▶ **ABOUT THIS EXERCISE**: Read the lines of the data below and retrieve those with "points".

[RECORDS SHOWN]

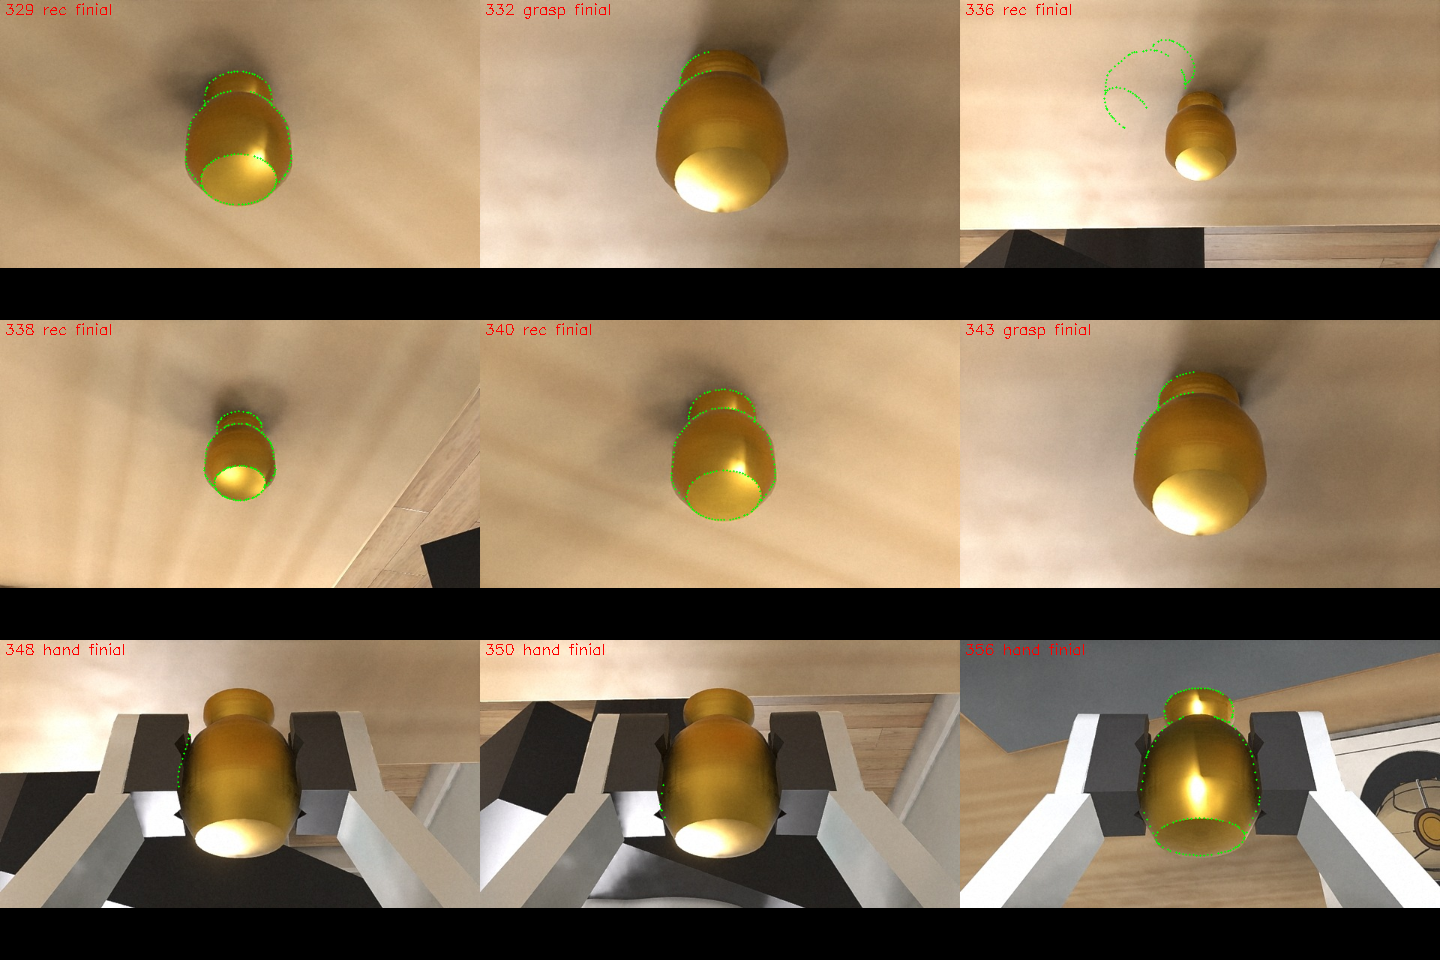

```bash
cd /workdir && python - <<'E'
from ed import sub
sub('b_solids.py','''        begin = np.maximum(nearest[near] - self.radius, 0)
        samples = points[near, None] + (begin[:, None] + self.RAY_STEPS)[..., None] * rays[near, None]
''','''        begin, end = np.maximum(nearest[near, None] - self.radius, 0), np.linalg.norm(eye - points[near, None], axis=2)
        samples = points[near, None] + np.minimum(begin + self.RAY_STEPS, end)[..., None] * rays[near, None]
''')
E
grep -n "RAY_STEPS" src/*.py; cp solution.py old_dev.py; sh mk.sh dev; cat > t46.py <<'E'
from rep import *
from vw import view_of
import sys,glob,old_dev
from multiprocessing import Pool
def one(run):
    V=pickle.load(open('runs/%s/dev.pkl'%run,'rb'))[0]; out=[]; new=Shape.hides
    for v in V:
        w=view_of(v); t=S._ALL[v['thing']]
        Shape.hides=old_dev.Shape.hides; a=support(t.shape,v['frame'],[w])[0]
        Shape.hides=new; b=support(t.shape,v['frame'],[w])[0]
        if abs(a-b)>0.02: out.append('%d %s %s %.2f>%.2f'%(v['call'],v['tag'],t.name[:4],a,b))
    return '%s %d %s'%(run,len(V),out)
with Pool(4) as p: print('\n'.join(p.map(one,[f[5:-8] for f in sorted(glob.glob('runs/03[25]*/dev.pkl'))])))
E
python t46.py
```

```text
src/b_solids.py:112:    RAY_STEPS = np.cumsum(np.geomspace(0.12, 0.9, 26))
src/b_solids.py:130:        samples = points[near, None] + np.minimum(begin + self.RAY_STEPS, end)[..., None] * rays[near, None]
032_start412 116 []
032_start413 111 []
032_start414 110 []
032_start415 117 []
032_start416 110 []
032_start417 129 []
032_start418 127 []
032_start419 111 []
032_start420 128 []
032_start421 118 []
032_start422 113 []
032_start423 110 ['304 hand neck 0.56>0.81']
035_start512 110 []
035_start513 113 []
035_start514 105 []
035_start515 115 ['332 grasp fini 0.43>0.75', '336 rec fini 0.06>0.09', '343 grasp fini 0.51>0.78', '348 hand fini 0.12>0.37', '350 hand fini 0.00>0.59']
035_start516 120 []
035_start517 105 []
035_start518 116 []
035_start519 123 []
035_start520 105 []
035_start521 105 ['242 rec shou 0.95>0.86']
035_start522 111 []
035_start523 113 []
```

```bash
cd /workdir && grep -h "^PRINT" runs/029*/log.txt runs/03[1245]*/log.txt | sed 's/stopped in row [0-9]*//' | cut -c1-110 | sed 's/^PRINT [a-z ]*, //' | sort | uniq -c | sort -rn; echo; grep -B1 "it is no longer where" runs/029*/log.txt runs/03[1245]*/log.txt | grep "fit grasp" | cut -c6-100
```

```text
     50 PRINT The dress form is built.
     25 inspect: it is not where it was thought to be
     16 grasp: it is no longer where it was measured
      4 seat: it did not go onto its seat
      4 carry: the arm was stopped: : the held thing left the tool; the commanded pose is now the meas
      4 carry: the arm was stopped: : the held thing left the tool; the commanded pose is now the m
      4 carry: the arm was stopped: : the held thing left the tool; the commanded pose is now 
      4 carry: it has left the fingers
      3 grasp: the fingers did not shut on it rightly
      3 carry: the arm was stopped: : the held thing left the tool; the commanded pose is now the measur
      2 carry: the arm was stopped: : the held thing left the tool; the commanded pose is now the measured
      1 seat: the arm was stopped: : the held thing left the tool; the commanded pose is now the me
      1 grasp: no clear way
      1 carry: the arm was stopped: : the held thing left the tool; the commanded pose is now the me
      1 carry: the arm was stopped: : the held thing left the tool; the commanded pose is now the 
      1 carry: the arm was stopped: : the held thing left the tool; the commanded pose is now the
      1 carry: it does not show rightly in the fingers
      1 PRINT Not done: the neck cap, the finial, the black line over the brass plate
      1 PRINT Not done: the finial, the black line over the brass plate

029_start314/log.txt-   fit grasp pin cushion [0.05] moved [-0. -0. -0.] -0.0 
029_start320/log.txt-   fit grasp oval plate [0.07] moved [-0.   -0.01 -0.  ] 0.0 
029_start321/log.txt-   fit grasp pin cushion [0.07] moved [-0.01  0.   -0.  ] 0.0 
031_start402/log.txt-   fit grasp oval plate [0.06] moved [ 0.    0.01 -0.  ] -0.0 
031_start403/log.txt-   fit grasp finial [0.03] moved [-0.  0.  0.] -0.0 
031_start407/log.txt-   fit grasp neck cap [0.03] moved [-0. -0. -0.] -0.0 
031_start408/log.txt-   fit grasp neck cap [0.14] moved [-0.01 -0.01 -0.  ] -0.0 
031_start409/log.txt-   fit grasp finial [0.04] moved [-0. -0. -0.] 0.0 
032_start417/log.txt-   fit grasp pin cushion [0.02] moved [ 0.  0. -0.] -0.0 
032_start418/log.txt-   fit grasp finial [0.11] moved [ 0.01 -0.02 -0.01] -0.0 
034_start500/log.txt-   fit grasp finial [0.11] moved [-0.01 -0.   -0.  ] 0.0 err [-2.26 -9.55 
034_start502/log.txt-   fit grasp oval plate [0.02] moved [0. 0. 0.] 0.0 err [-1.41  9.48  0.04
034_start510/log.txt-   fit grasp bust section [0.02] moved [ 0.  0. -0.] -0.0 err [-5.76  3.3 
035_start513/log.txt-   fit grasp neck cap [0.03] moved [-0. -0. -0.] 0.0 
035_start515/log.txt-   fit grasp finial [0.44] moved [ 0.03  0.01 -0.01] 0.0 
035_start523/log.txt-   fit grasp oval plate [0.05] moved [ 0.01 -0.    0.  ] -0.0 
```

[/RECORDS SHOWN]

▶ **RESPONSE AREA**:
        samples = points[near, None] + (begin[:, None] + self.RAY_STEPS)[..., None] * rays[near, None]
''','''        begin, end = np.maximum(nearest[near, None] - self.radius, 0), np.linalg.norm(eye - points[near, None], axis=2)
        samples = points[near, None] + np.minimum(begin + self.RAY_STEPS, end)[..., None] * rays[near, None]
src/b_solids.py:130:        samples = points[near, None] + np.minimum(begin + self.RAY_STEPS, end)[..., None] * rays[near, None]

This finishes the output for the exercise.